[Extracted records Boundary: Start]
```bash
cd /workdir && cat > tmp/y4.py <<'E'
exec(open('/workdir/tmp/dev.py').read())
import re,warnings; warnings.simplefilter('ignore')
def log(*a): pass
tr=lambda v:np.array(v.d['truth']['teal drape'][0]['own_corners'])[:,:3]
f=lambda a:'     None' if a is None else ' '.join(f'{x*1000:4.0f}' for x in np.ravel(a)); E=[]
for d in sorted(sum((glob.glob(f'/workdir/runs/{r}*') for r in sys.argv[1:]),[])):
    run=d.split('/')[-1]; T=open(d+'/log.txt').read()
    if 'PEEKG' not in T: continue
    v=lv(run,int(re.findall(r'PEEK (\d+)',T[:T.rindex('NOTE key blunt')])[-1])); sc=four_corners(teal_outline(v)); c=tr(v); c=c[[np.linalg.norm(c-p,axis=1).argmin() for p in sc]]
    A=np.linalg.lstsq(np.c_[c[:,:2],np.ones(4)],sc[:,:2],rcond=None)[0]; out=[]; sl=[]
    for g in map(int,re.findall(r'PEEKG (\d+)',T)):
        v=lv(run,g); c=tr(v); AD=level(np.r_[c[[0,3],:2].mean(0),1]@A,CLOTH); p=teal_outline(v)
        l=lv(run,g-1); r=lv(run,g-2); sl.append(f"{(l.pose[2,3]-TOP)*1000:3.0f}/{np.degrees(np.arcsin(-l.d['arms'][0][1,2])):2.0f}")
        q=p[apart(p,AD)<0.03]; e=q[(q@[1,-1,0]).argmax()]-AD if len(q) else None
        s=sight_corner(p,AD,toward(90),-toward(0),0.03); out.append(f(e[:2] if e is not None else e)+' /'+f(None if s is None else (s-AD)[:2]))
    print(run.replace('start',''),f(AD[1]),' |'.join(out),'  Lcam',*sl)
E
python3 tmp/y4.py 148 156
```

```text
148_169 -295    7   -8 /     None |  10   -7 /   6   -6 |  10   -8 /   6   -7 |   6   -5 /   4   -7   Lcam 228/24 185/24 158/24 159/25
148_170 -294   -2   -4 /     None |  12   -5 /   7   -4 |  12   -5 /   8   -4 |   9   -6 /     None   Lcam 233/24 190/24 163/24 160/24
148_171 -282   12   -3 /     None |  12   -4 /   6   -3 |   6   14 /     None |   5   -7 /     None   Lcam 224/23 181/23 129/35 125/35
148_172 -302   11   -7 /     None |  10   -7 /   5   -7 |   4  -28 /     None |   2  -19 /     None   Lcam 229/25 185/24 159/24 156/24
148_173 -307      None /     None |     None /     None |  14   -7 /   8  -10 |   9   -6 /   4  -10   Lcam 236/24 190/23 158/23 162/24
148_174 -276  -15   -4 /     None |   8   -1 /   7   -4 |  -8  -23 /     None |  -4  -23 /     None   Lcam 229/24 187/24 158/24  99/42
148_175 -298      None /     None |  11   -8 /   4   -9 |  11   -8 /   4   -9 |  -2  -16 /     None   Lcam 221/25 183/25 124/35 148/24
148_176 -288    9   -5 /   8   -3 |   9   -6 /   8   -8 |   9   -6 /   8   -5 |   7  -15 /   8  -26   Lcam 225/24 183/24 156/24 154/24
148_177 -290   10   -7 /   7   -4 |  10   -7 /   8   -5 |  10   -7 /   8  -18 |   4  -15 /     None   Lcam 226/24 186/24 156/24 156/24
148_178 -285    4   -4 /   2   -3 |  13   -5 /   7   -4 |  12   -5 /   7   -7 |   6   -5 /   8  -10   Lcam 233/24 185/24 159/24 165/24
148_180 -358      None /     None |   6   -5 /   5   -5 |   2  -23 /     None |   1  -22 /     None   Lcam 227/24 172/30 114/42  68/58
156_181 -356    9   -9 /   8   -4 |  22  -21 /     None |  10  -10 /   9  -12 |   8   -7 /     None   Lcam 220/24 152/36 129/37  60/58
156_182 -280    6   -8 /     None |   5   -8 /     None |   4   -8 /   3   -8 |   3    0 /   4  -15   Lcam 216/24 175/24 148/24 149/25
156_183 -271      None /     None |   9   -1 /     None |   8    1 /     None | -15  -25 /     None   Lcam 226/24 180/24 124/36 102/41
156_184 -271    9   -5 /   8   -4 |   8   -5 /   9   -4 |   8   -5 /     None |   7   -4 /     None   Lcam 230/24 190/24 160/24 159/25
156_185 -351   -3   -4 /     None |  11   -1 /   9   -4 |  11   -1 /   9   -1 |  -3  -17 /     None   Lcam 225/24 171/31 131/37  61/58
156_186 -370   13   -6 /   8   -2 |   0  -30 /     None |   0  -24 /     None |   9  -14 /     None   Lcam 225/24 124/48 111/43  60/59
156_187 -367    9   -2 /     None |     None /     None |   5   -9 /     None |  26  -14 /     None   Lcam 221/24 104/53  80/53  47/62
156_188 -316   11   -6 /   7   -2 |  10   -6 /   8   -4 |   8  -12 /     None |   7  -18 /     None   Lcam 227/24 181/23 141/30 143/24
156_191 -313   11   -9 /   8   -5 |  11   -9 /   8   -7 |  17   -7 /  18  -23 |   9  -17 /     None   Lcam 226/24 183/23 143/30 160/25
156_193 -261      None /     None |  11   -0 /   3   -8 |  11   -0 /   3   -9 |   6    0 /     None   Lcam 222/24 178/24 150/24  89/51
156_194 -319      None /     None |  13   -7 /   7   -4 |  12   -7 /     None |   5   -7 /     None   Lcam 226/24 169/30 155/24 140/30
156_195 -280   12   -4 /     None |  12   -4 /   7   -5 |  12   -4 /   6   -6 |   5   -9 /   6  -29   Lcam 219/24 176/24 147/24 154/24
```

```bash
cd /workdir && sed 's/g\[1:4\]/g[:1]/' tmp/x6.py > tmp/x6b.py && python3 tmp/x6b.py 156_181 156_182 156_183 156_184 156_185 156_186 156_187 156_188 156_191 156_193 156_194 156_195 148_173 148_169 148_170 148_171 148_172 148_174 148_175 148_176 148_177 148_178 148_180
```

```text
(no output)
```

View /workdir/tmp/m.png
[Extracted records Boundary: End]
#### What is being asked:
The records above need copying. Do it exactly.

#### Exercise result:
```bash
cd /workdir && cat > tmp/y4.py <<'E'
exec(open('/workdir/tmp/dev.py').read())
import re,warnings; warnings.simplefilter('ignore')
def log(*a): pass
tr=lambda v:np.array(v.d['truth']['teal drape'][0]['own_corners'])[:,:3]
f=lambda a:'     None' if a is None else ' '.join(f'{x*1000:4.0f}' for x in np.ravel(a)); E=[]
for d in sorted(sum((glob.glob(f'/workdir/runs/{r}*') for r in sys.argv[1:]),[])):
    run=d.split('/')[-1]; T=open(d+'/log.txt').read()
    if 'PEEKG' not in T: continue
    v=lv(run,int(re.findall(r'PEEK (\d+)',T[:T.rindex('NOTE key blunt')])[-1])); sc=four_corners(teal_outline(v)); c=tr(v); c=c[[np.linalg.norm(c-p,axis=1).argmin() for p in sc]]
    A=np.linalg.lstsq(np.c_[c[:,:2],np.ones(4)],sc[:,:2],rcond=None)[0]; out=[]; sl=[]
    for g in map(int,re.findall(r'PEEKG (\d+)',T)):
        v=lv(run,g); c=tr(v); AD=level(np.r_[c[[0,3],:2].mean(0),1]@A,CLOTH); p=teal_outline(v)
        l=lv(run,g-1); r=lv(run,g-2); sl.append(f"{(l.pose[2,3]-TOP)*1000:3.0f}/{np.degrees(np.arcsin(-l.d['arms'][0][1,2])):2.0f}")
        q=p[apart(p,AD)<0.03]; e=q[(q@[1,-1,0]).argmax()]-AD if len(q) else None
        s=sight_corner(p,AD,toward(90),-toward(0),0.03); out.append(f(e[:2] if e is not None else e)+' /'+f(None if s is None else (s-AD)[:2]))
    print(run.replace('start',''),f(AD[1]),' |'.join(out),'  Lcam',*sl)
E
python3 tmp/y4.py 148 156
```

```text
148_169 -295    7   -8 /     None |  10   -7 /   6   -6 |  10   -8 /   6   -7 |   6   -5 /   4   -7   Lcam 228/24 185/24 158/24 159/25
148_170 -294   -2   -4 /     None |  12   -5 /   7   -4 |  12   -5 /   8   -4 |   9   -6 /     None   Lcam 233/24 190/24 163/24 160/24
148_171 -282   12   -3 /     None |  12   -4 /   6   -3 |   6   14 /     None |   5   -7 /     None   Lcam 224/23 181/23 129/35 125/35
148_172 -302   11   -7 /     None |  10   -7 /   5   -7 |   4  -28 /     None |   2  -19 /     None   Lcam 229/25 185/24 159/24 156/24
148_173 -307      None /     None |     None /     None |  14   -7 /   8  -10 |   9   -6 /   4  -10   Lcam 236/24 190/23 158/23 162/24
148_174 -276  -15   -4 /     None |   8   -1 /   7   -4 |  -8  -23 /     None |  -4  -23 /     None   Lcam 229/24 187/24 158/24  99/42
148_175 -298      None /     None |  11   -8 /   4   -9 |  11   -8 /   4   -9 |  -2  -16 /     None   Lcam 221/25 183/25 124/35 148/24
148_176 -288    9   -5 /   8   -3 |   9   -6 /   8   -8 |   9   -6 /   8   -5 |   7  -15 /   8  -26   Lcam 225/24 183/24 156/24 154/24
148_177 -290   10   -7 /   7   -4 |  10   -7 /   8   -5 |  10   -7 /   8  -18 |   4  -15 /     None   Lcam 226/24 186/24 156/24 156/24
148_178 -285    4   -4 /   2   -3 |  13   -5 /   7   -4 |  12   -5 /   7   -7 |   6   -5 /   8  -10   Lcam 233/24 185/24 159/24 165/24
148_180 -358      None /     None |   6   -5 /   5   -5 |   2  -23 /     None |   1  -22 /     None   Lcam 227/24 172/30 114/42  68/58
156_181 -356    9   -9 /   8   -4 |  22  -21 /     None |  10  -10 /   9  -12 |   8   -7 /     None   Lcam 220/24 152/36 129/37  60/58
156_182 -280    6   -8 /     None |   5   -8 /     None |   4   -8 /   3   -8 |   3    0 /   4  -15   Lcam 216/24 175/24 148/24 149/25
156_183 -271      None /     None |   9   -1 /     None |   8    1 /     None | -15  -25 /     None   Lcam 226/24 180/24 124/36 102/41
156_184 -271    9   -5 /   8   -4 |   8   -5 /   9   -4 |   8   -5 /     None |   7   -4 /     None   Lcam 230/24 190/24 160/24 159/25
156_185 -351   -3   -4 /     None |  11   -1 /   9   -4 |  11   -1 /   9   -1 |  -3  -17 /     None   Lcam 225/24 171/31 131/37  61/58
156_186 -370   13   -6 /   8   -2 |   0  -30 /     None |   0  -24 /     None |   9  -14 /     None   Lcam 225/24 124/48 111/43  60/59
156_187 -367    9   -2 /     None |     None /     None |   5   -9 /     None |  26  -14 /     None   Lcam 221/24 104/53  80/53  47/62
156_188 -316   11   -6 /   7   -2 |  10   -6 /   8   -4 |   8  -12 /     None |   7  -18 /     None   Lcam 227/24 181/23 141/30 143/24
156_191 -313   11   -9 /   8   -5 |  11   -9 /   8   -7 |  17   -7 /  18  -23 |   9  -17 /     None   Lcam 226/24 183/23 143/30 160/25
156_193 -261      None /     None |  11   -0 /   3   -8 |  11   -0 /   3   -9 |   6    0 /     None   Lcam 222/24 178/24 150/24  89/51
156_194 -319      None /     None |  13   -7 /   7   -4 |  12   -7 /     None |   5   -7 /     None   Lcam 226/24 169/30 155/24 140/30
156_195 -280   12   -4 /     None |  12   -4 /   7   -5 |  12   -4 /   6   -6 |   5   -9 /   6  -29   Lcam 219/24 176/24 147/24 154/24
```

```bash
cd /workdir && sed 's/g\[1:4\]/g[:1]/' tmp/x6.py > tmp/x6b.py && python3 tmp/x6b.py 156_181 156_182 156_183 156_184 156_185 156_186 156_187 156_188 156_191 156_193 156_194 156_195 148_173 148_169 148_170 148_171 148_172 148_174 148_175 148_176 148_177 148_178 148_180
```

```text
(no output)
```

View /workdir/tmp/m.png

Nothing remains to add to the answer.